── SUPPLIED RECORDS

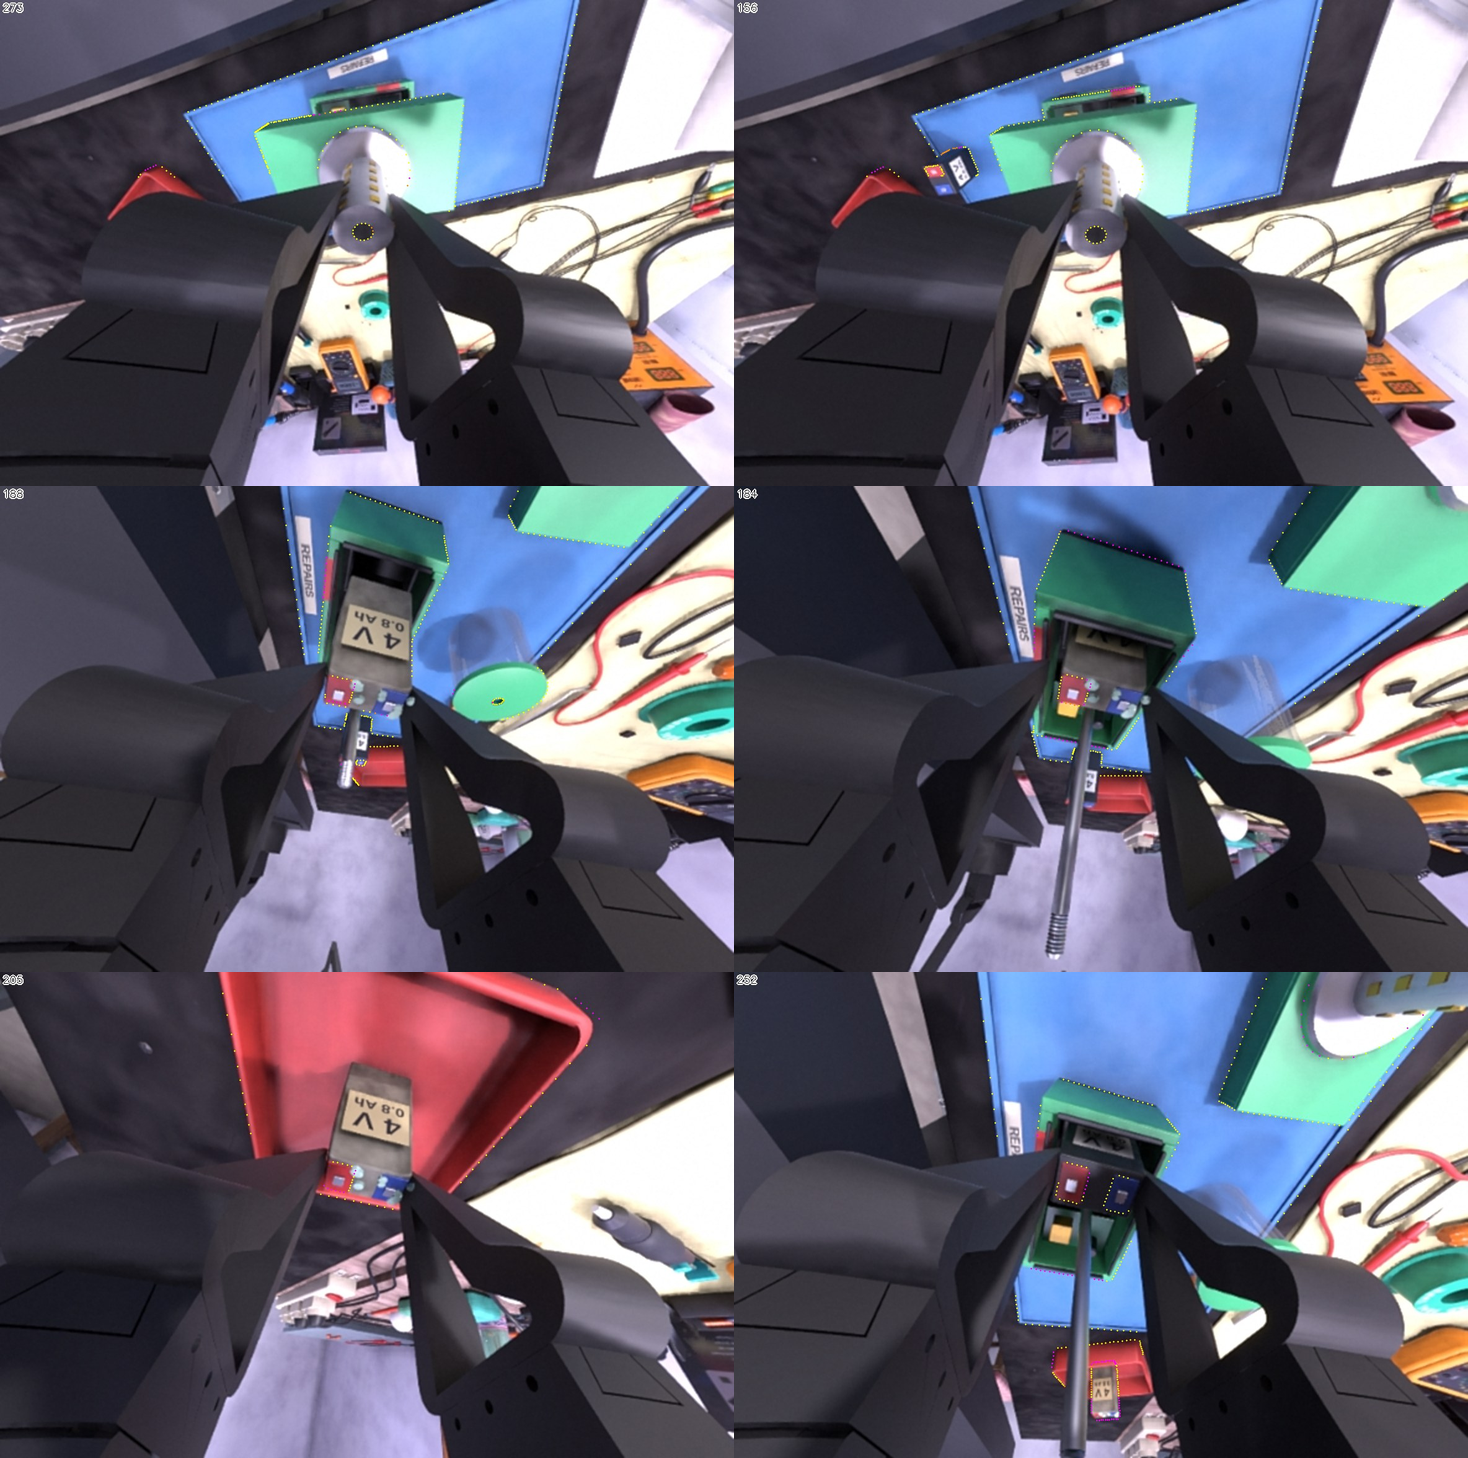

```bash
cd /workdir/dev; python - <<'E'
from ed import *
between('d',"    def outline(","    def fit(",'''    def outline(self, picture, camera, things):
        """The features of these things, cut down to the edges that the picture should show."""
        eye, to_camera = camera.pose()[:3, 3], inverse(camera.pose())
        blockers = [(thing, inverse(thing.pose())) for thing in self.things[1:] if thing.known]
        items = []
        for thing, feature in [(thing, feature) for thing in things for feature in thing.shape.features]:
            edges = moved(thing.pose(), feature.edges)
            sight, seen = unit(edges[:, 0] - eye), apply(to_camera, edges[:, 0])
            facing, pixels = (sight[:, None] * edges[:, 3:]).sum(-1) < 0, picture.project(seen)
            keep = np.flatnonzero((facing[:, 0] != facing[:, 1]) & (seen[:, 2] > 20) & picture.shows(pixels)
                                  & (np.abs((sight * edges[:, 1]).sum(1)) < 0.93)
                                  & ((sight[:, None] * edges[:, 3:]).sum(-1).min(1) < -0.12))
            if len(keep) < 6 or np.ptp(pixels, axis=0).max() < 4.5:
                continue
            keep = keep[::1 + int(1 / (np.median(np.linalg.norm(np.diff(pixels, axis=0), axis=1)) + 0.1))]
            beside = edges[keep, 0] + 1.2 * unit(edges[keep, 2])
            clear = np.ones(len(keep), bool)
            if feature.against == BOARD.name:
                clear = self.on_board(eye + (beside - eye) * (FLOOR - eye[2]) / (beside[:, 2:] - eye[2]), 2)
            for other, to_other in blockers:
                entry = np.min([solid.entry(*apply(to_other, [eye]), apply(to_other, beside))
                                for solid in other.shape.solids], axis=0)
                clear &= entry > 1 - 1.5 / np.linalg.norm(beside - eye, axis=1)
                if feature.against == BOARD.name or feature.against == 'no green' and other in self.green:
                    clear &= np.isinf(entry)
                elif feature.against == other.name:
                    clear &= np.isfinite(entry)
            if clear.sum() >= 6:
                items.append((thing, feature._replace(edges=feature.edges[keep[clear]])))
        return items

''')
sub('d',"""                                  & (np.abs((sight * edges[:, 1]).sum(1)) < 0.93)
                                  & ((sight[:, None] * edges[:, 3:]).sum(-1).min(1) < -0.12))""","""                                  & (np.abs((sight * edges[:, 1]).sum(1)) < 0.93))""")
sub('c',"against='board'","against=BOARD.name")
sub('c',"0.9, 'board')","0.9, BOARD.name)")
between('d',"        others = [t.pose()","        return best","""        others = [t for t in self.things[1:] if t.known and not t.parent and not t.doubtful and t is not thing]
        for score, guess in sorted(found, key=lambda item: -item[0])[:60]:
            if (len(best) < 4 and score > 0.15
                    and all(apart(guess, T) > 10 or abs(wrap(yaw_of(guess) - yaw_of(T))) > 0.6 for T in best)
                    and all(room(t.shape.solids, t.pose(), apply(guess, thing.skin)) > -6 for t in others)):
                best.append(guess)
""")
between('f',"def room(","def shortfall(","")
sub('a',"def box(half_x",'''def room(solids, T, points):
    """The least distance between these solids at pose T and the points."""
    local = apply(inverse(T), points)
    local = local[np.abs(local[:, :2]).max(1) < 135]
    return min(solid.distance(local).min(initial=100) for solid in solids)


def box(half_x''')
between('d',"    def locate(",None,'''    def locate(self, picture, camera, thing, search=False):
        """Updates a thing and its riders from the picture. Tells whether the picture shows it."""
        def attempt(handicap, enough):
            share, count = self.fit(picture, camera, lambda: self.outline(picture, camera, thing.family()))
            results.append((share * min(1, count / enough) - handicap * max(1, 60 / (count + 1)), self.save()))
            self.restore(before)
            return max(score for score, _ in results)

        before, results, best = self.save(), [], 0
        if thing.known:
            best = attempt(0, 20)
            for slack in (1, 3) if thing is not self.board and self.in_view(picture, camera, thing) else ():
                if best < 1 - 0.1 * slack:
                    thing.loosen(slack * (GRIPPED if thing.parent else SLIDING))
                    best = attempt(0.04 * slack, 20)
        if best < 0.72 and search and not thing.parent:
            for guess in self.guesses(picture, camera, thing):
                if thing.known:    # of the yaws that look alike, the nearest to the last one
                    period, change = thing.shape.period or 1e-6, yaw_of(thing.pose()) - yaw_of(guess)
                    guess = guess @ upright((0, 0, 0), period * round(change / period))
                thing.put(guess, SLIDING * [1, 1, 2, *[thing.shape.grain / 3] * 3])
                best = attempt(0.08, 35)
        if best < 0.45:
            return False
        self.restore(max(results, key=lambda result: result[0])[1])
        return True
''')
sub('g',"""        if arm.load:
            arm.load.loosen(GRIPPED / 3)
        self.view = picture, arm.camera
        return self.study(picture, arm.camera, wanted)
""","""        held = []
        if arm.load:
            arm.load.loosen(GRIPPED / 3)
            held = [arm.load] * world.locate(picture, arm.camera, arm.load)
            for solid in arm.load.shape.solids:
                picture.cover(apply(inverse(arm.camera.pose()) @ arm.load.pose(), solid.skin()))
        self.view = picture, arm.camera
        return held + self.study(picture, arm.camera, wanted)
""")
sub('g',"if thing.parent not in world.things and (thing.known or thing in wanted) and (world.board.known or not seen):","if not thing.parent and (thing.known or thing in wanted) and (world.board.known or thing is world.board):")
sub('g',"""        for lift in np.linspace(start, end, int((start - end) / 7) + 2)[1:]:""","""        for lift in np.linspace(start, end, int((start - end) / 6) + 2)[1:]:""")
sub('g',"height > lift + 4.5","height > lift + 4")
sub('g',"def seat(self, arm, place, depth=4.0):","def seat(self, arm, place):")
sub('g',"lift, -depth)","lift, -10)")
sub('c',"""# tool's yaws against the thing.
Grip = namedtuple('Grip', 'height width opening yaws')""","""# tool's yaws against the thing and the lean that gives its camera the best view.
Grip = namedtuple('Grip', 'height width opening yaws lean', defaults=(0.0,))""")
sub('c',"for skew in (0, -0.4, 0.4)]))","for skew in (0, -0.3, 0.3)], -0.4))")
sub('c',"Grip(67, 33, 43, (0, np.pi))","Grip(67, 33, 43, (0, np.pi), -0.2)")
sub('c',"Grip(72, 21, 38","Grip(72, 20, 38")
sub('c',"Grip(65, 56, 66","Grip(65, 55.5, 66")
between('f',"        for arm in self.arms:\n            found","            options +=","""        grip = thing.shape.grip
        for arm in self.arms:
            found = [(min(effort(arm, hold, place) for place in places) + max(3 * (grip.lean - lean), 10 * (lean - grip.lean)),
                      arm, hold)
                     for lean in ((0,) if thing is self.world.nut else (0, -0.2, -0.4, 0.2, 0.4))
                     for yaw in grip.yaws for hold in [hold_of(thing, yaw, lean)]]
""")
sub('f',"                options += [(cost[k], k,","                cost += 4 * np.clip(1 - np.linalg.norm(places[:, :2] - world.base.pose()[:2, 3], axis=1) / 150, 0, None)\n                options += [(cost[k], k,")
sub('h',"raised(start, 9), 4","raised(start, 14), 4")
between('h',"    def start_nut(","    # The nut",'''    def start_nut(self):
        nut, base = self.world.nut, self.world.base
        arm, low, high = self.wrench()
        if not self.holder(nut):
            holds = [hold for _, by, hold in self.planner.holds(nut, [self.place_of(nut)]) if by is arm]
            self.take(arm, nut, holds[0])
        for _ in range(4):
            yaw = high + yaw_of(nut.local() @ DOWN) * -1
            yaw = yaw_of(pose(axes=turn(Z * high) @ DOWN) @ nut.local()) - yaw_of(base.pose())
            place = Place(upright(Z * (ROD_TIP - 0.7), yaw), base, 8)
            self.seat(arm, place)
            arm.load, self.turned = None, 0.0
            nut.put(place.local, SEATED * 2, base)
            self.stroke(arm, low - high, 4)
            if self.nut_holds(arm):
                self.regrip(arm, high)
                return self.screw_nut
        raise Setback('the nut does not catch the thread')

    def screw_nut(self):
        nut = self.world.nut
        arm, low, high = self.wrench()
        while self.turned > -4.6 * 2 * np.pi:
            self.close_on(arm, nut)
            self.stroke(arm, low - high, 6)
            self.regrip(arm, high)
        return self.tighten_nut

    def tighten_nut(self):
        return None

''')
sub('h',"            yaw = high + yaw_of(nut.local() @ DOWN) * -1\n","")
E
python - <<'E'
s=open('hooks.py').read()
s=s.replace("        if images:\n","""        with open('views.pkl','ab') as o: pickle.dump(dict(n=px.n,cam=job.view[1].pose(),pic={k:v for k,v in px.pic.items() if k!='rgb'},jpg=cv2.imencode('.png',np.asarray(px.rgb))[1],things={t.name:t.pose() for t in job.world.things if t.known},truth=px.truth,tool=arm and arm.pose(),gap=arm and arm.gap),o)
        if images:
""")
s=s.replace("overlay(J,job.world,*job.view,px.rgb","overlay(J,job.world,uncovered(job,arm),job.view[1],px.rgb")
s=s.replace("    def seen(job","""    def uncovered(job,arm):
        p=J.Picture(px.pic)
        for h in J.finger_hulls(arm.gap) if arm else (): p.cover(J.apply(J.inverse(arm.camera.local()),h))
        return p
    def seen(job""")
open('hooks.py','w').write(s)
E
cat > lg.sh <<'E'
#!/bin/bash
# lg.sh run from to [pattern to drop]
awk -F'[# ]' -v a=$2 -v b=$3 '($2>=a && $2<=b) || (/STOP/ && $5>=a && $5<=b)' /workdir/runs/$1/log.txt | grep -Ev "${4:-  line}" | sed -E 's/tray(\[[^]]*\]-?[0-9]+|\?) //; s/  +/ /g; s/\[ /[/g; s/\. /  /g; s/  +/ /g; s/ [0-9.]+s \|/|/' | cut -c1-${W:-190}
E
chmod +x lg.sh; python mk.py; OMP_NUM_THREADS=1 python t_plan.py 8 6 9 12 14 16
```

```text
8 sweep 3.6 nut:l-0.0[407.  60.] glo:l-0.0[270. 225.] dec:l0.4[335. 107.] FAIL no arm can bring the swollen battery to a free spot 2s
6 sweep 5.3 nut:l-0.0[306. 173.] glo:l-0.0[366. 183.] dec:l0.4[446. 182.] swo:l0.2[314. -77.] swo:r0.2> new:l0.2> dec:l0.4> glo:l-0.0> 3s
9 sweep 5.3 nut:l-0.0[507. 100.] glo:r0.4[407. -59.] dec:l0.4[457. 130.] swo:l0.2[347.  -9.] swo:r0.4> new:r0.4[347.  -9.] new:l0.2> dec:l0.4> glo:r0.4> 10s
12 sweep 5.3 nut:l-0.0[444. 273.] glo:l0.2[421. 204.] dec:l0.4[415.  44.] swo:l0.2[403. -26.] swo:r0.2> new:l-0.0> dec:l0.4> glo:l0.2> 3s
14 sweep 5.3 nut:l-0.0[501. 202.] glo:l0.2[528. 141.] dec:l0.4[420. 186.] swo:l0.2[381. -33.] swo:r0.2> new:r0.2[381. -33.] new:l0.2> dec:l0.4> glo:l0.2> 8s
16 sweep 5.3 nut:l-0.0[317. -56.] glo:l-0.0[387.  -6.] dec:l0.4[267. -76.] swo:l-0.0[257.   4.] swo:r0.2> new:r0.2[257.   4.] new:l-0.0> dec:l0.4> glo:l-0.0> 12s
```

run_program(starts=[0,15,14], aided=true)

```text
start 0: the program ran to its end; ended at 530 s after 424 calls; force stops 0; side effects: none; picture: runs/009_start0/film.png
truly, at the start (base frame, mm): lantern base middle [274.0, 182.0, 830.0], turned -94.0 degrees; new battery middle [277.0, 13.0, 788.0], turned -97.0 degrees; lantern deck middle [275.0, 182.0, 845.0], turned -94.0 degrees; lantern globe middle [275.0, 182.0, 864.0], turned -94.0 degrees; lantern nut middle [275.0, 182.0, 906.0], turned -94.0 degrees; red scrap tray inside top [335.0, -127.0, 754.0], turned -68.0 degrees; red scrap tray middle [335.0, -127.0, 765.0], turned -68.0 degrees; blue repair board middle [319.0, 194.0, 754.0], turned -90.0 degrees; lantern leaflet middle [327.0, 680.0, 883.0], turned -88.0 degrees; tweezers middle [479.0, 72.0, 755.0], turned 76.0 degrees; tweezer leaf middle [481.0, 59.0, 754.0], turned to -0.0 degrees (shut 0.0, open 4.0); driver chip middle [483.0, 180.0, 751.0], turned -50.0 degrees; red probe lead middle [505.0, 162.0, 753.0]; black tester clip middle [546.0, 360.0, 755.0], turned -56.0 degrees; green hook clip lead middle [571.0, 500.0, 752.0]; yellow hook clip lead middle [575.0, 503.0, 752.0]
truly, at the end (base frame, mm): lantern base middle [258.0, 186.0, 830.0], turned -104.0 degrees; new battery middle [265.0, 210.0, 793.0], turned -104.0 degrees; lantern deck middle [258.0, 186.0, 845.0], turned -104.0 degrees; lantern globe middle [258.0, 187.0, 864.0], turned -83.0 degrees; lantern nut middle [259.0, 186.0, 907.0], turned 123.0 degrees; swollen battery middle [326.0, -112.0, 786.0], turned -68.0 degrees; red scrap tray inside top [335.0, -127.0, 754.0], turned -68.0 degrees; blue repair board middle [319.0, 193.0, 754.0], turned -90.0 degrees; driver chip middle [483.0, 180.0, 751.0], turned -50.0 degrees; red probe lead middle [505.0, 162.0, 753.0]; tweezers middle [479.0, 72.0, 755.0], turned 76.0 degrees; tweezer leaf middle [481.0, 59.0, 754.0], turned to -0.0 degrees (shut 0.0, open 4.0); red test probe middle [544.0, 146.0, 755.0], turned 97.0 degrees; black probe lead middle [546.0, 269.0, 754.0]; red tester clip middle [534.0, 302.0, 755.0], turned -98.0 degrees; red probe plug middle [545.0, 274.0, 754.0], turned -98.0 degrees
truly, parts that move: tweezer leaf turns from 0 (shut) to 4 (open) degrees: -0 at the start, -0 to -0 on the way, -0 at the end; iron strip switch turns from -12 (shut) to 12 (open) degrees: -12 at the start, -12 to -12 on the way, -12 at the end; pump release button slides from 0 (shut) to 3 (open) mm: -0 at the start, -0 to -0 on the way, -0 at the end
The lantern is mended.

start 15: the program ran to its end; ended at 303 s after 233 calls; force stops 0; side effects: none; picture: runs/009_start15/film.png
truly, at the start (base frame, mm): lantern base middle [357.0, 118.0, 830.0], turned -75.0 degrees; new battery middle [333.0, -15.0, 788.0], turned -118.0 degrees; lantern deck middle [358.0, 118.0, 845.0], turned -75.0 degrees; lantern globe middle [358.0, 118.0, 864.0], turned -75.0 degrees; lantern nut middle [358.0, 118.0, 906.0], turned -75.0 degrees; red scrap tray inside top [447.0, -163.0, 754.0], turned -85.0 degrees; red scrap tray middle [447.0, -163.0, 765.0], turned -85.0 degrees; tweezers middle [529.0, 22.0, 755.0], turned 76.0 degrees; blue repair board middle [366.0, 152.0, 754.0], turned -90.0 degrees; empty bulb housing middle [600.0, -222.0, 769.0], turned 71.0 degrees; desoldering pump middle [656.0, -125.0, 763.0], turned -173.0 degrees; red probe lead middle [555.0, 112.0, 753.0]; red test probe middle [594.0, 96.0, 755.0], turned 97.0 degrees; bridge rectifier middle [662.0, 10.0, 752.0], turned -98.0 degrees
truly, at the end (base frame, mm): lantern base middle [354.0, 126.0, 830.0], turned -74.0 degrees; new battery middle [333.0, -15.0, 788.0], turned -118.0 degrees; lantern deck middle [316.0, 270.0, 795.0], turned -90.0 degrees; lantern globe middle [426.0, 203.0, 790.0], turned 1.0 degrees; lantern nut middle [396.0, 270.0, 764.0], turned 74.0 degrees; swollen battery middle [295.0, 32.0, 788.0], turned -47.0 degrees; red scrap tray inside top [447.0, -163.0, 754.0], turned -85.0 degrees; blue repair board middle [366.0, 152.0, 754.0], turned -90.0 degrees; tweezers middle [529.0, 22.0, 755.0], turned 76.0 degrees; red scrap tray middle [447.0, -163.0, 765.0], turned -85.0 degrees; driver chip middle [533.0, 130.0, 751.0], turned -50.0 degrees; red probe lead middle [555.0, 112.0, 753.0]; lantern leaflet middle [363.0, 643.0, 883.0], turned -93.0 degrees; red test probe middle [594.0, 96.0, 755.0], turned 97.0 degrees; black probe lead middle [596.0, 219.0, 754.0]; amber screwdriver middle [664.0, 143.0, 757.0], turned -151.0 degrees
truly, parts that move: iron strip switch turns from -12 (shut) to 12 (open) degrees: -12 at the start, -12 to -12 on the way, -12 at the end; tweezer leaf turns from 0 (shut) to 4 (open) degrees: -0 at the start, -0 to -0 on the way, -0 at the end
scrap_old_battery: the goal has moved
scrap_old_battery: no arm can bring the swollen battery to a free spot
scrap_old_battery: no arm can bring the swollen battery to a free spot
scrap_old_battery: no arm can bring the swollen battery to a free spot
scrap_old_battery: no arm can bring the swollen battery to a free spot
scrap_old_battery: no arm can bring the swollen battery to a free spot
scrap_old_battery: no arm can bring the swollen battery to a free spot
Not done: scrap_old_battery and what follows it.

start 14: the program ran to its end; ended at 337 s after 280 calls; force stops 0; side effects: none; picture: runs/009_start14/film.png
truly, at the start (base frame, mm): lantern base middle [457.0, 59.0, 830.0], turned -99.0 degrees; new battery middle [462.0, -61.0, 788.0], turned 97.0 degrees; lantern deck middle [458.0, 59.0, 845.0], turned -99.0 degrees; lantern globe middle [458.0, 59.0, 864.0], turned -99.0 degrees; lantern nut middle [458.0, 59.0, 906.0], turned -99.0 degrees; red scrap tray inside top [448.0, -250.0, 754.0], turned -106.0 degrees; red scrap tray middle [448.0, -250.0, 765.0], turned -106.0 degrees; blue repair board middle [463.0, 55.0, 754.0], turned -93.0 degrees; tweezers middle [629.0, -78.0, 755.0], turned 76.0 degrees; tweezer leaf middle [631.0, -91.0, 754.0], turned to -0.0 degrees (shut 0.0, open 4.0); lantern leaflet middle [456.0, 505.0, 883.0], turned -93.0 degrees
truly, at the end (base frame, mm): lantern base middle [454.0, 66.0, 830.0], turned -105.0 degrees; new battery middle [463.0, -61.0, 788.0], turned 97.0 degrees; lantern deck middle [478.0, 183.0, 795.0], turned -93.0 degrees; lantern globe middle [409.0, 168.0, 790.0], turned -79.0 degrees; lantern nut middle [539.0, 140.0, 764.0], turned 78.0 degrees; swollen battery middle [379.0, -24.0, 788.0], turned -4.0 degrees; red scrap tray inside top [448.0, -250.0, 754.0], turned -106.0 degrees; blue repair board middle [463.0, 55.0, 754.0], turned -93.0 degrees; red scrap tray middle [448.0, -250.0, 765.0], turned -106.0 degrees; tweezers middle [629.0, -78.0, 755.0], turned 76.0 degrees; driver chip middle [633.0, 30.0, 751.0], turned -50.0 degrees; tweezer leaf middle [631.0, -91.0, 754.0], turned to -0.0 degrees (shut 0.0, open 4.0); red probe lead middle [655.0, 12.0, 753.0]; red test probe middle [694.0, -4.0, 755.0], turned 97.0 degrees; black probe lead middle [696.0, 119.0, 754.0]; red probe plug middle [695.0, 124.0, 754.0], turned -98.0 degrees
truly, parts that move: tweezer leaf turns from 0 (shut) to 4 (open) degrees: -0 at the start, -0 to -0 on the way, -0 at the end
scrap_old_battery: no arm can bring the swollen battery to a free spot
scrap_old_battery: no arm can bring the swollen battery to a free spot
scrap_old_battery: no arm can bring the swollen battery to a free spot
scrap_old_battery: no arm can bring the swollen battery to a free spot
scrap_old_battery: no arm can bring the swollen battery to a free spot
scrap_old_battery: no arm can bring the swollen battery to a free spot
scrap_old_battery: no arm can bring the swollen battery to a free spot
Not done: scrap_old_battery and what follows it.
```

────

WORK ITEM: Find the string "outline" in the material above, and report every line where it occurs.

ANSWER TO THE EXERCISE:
between('d',"    def outline(","    def fit(",'''    def outline(self, picture, camera, things):
            share, count = self.fit(picture, camera, lambda: self.outline(picture, camera, thing.family()))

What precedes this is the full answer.